There are counter-arguments, of course. Supply-side economists would argue that the money does go to corporations and small businesses, but that still leaves out the entrepreneurial startups. Thus, the economy cannot grow, because new businesses don’t get off the ground. As you can see, these can be circular arguments with point-and-counterpart. The debate has raged for 80 years, since John Maynard Keynes first began to champion supply-side economics during the Great Depression.
Sheldon Adelson’s Chinese Dreams
Sheldon Adelson obviously fits on the supply-side of things. He says, “Supply will create the demand.”
That might (emphasis on “might”) work in the United States. In China, it simply does not work that way, and here’s why.
Chinese officials in Beijing have let it be known they are cracking down on visits to Macau from the mainland. Simply put, the Chinese party members and local Macau officials are working to limit the number of visits anyone can make to Macau. Visas are being tracked. Those who try to circumvent the rules are spotted and their names are recorded. Thus, VIP gamblers are staying home in droves. It is dangerous to try to get around the restrictions, in a way it simply would not be in the United States.
Demand in an Authoritarian Regime
Supply will not create demand, because the demand is being interdicted by the Chinese government. They do not want their people gamble as much in Macau as they once allowed, and it simply is not going to happen anytime in the near-future. Building more casinos does nothing to change those facts.
The only hope casino moguls in the middle of billion-dollar projects in Macau–such as Sheldon Adelson, Steve Wynn, and James Murren–is to lure more non-Chinese VIP players to Macau. If players from Japan and South Korea and Singapore flock to Macau in great numbers, maybe that will fill up the new casinos.
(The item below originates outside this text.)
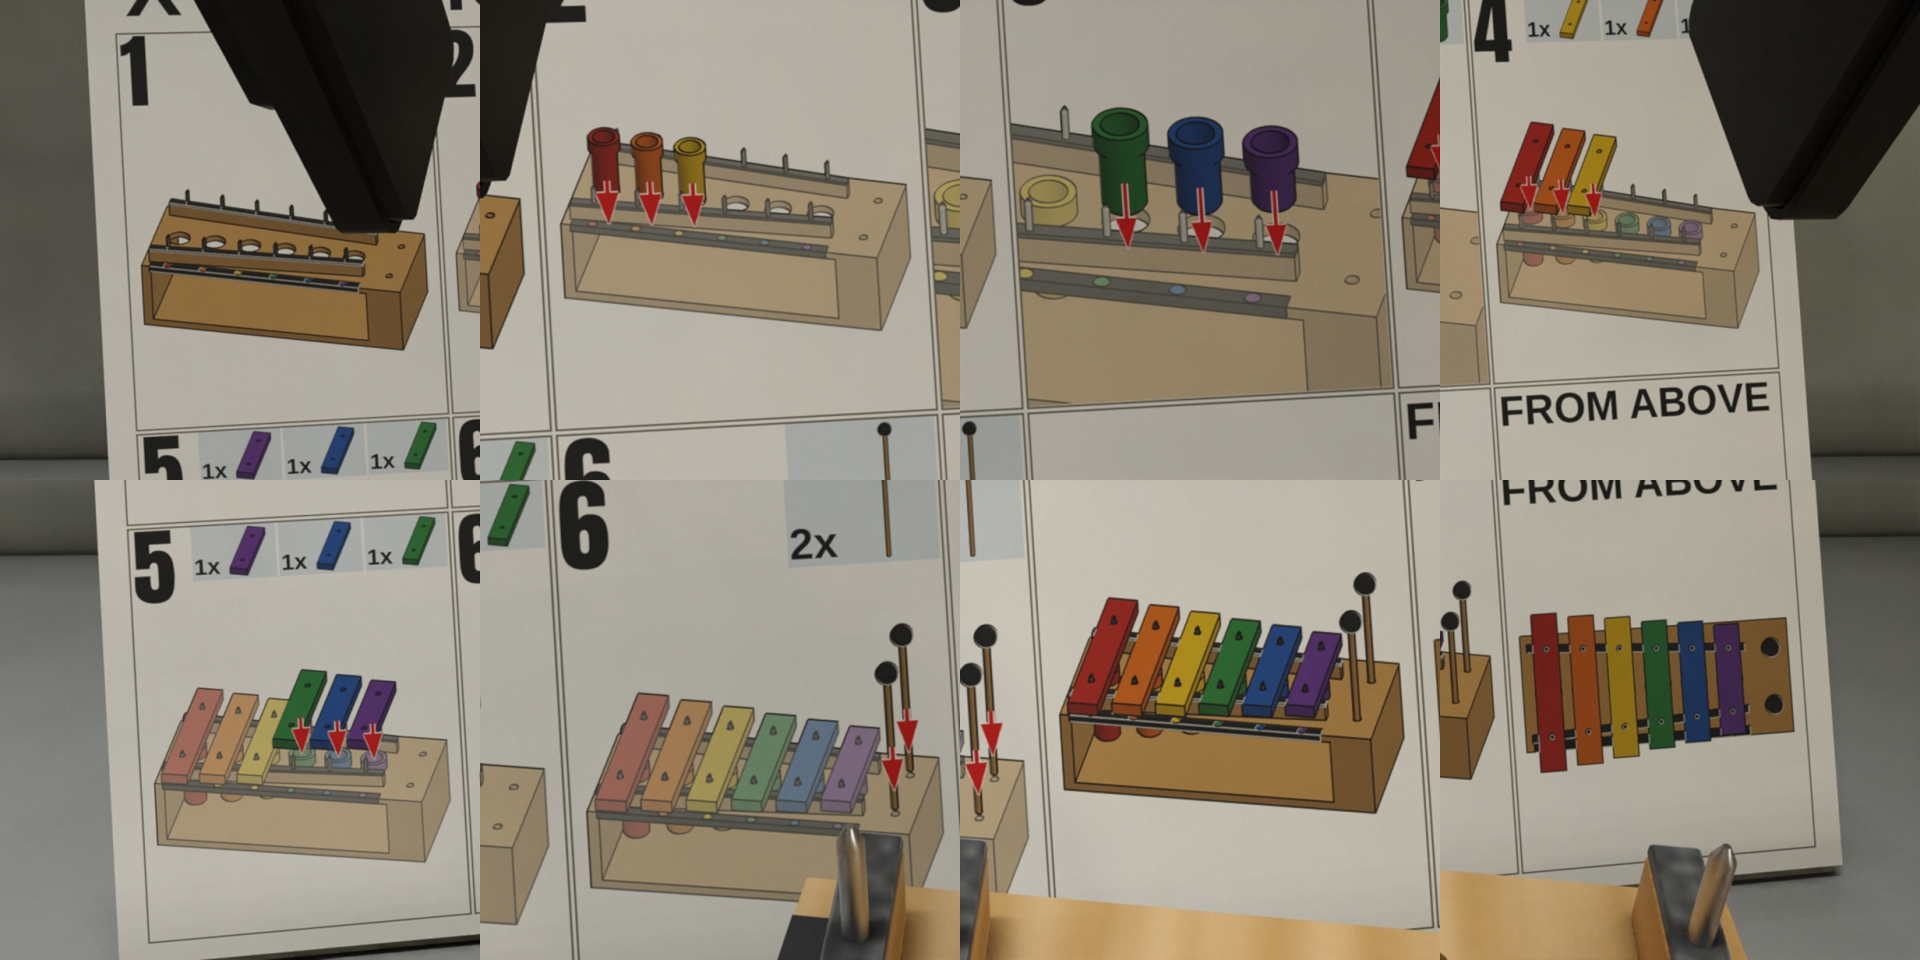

But Sheldon Adelson and James Murren just sent representatives to Japan to tell lawmakers there that foreignors-only casinos would never work in Japan–they wouldn’t be worth the investment.
In the end, the current Macau casino developments headed by Las Vegas Sands, Wynn Resorts, and MGM Resorts are doomed to failure. Perhaps by the time those casinos launch in 2017, 2018, and later, the Chinese government will have loosened it grip on passports to Macau. Given that Xi Jinping has many years still in office, that is not likely to happen, though.